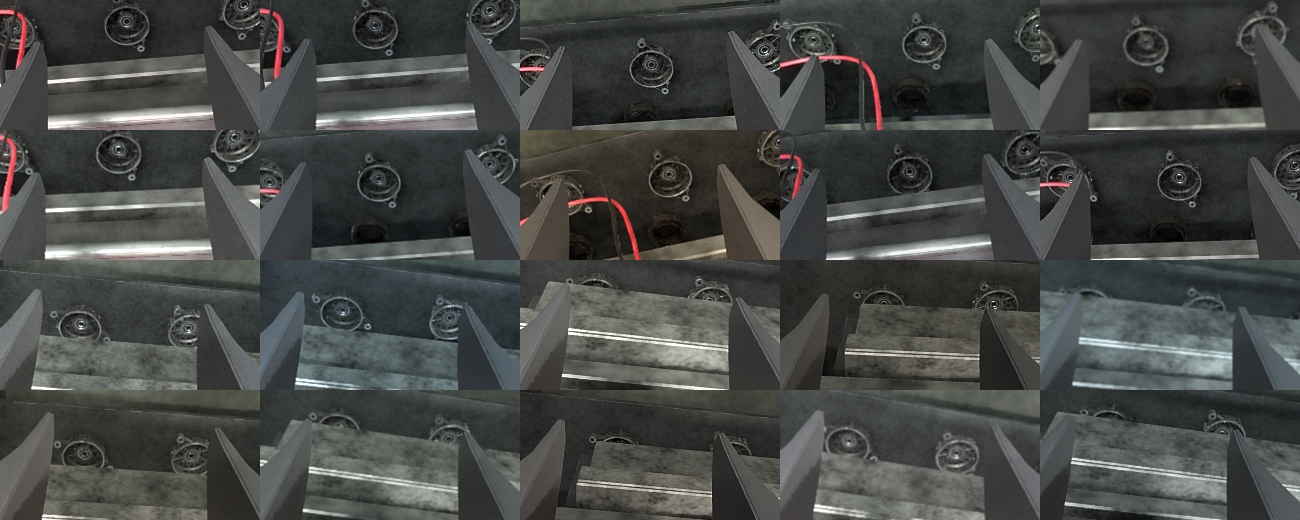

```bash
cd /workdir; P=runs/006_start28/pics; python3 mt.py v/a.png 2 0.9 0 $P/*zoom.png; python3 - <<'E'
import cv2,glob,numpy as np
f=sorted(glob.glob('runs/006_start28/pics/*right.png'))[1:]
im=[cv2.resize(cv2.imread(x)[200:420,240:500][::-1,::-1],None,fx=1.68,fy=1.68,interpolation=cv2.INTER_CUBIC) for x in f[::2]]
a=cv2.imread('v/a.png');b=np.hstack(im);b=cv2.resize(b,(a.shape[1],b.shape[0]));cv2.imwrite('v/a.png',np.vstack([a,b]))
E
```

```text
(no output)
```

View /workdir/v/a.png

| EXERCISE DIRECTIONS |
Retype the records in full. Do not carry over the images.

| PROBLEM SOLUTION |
```bash
cd /workdir; P=runs/006_start28/pics; python3 mt.py v/a.png 2 0.9 0 $P/*zoom.png; python3 - <<'E'
import cv2,glob,numpy as np
f=sorted(glob.glob('runs/006_start28/pics/*right.png'))[1:]
im=[cv2.resize(cv2.imread(x)[200:420,240:500][::-1,::-1],None,fx=1.68,fy=1.68,interpolation=cv2.INTER_CUBIC) for x in f[::2]]
a=cv2.imread('v/a.png');b=np.hstack(im);b=cv2.resize(b,(a.shape[1],b.shape[0]));cv2.imwrite('v/a.png',np.vstack([a,b]))
E
```

```text
(no output)
```

View /workdir/v/a.png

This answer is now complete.